Tom: I tried listening a second time, and it got worse. Probably because I knew what was coming.

Tim: And I now see the logic of the collaboration: together, they can make Proper Pop. And that is Good.

Tom: They can’t, and it isn’t.

Tim: WRONG.

Same Difference – Shine On Forever (Photo Frame)

Who?

Tim: I always get these guys confused with Peter Kay’s 2 Up 2 Down. A full three years since they were on the X Factor, they’re having another go at releasing stuff.

Tom: Who?

Tim: After they failed the first time when they targeted the kiddy market*, they’ve come up with this more grown-up track. Normally you’d only use a brackety bit in the song’s name if the main title wasn’t in the lyrics; here I get the impression that each of them wanted a different title so they had to compromise.
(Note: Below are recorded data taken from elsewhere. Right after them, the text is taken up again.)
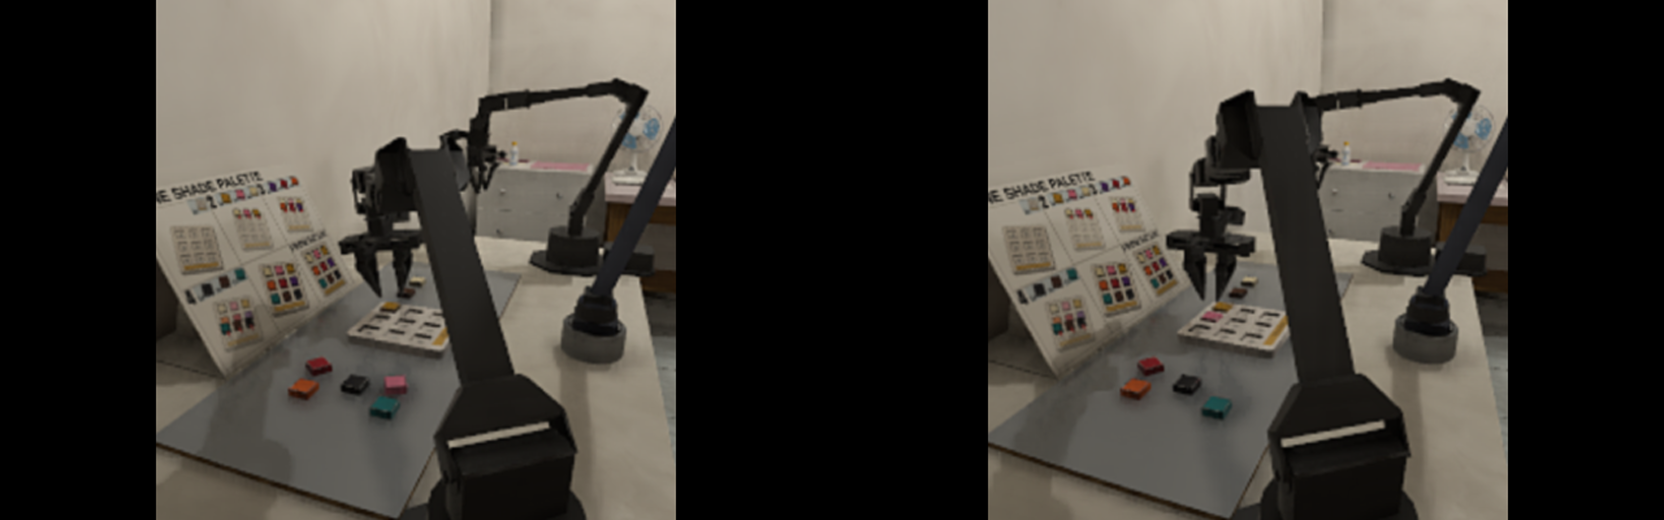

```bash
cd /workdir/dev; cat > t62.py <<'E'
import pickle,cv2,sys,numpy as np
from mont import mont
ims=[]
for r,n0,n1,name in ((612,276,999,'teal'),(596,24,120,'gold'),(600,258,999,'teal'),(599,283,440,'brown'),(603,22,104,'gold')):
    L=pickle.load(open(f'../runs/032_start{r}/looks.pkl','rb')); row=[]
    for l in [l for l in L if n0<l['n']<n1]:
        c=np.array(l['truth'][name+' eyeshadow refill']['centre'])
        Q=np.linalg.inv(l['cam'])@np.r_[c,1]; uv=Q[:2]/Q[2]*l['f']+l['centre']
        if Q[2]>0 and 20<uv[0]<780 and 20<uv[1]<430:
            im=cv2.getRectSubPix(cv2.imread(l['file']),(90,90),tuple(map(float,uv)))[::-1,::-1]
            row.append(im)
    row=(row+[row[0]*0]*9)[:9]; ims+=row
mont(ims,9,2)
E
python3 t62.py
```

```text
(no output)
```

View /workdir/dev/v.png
* As in, the market of children buying music, not a market where people can buy… yeah, anyway.

Tom: No, seriously, who?

Tim: It’s not a bad tune, and the vocal bit of the chorus especially is nice; it could be so much better, though, with a decent instrumental bit behind it, and not some dull GarageBand loop**, which is what it sounds like. The chorus could be proper wave-your-hands-in-the-air, instead of yeah-this-is-okay-lets-keep-going.

** Not that stock loops are necessarily any indication of quality one way or the other: compare and contrast the sublime Symphonies with the dire Umbrella.

Tom: Hmm.

Shine on forever
The picture is so clear
I’ve had the greatest moment…

…of your career? About three years ago?